Priscilla Shirer | May 01, 2019

I love God’s law with all my heart. But there is another power within me that is at war with my mind.
– The Apostle Paul

Every summer of my childhood, I spent at least a week, sometimes two, at Pine Cove Christian Camp. It was eventful for many reasons, but one of the highlights each year was the epic tug-of-war match. Two dozen people would scamper toward either end of a long, thick rope, grasping its broad circumference with both hands and ready themselves to pull.

The stakes were high. The losers would fall face first into the gargantuan, man-made mud puddle that loomed in between.

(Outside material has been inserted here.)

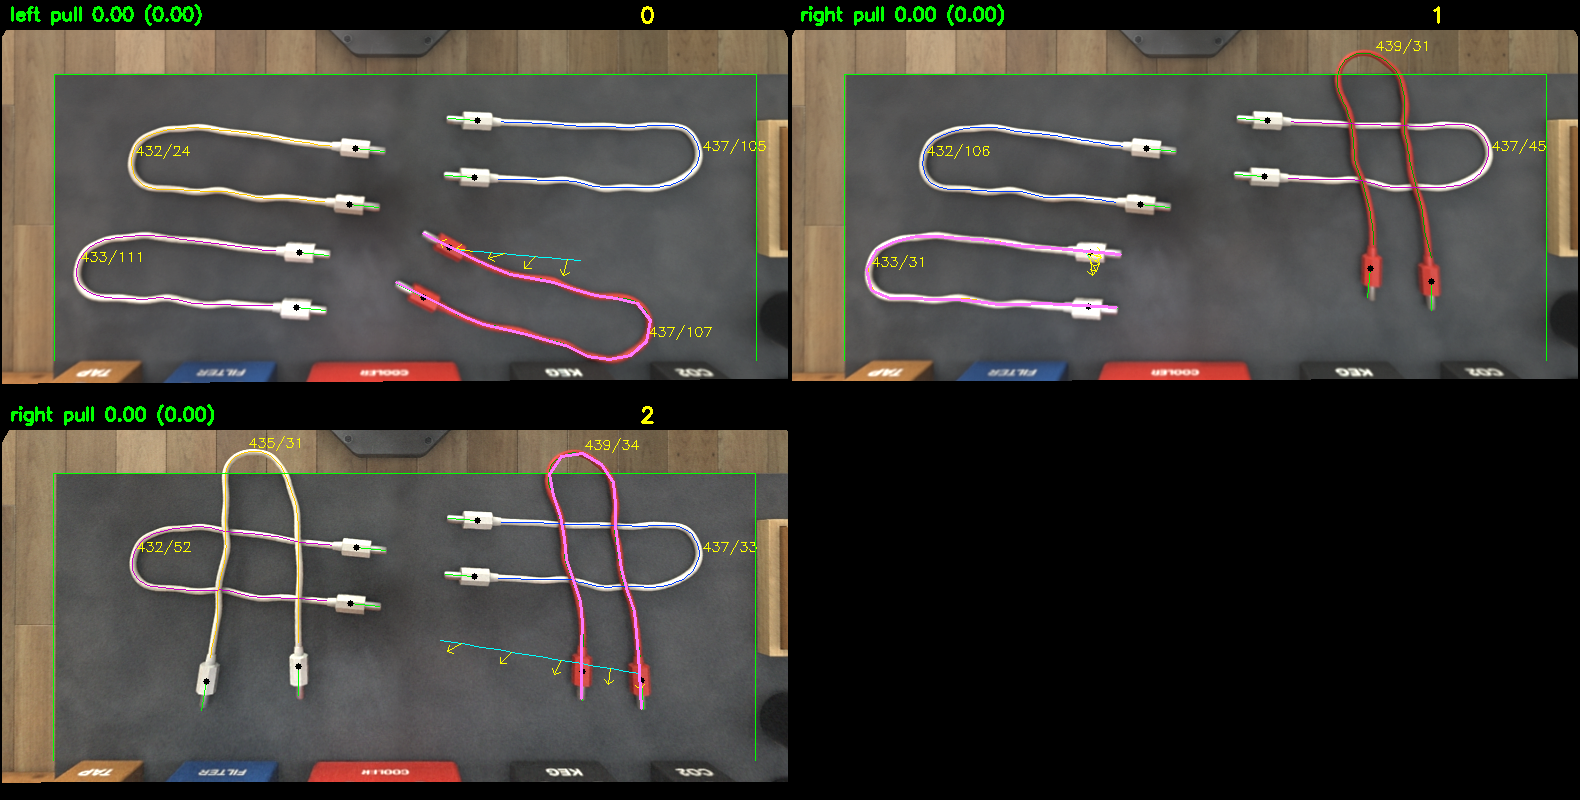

So we corkscrewed our feet into the ground, anchoring the full weight of our bodies into a solid foothold. We widened our stances, bending ourselves into a sturdy crouch, lowering our center of gravity. And we waited . . . waited for the person in charge to blow that whistle, even as we tensed our muscles in preparation.

Ready?

READY!!!

The whistle blew. Fierce battle ensued. Pulling, bracing, leaning, screaming — whatever it took. Because we knew. We knew what losing meant. We knew if we let up for even a second, the momentum we could feel already building from the other side would yank us so far off balance that we’d never be able to recover . . . which of course would lead to a predictable end. Wet. Messy. Disgusting. Muddy.

War. Tug-of-war. Don’t you feel it? Every day?

Even when you’re doing nothing to invite it or incite it, you’ll often feel the tug of an opponent on the other end of your life’s rope — the tug of sin, the tug of temptation, the tug of a very real enemy — seeking to muddy your soul and body. It can feel stronger at some times than at others. At first it may be only a little twitch, barely enough to notice, just enough to bother you with an enticing temptation. But pretty soon it’s really pressing. Pressuring you. Fighting against you. Swaying you. Pulling hard. Pulling harder. You don’t know if you can hold out much longer.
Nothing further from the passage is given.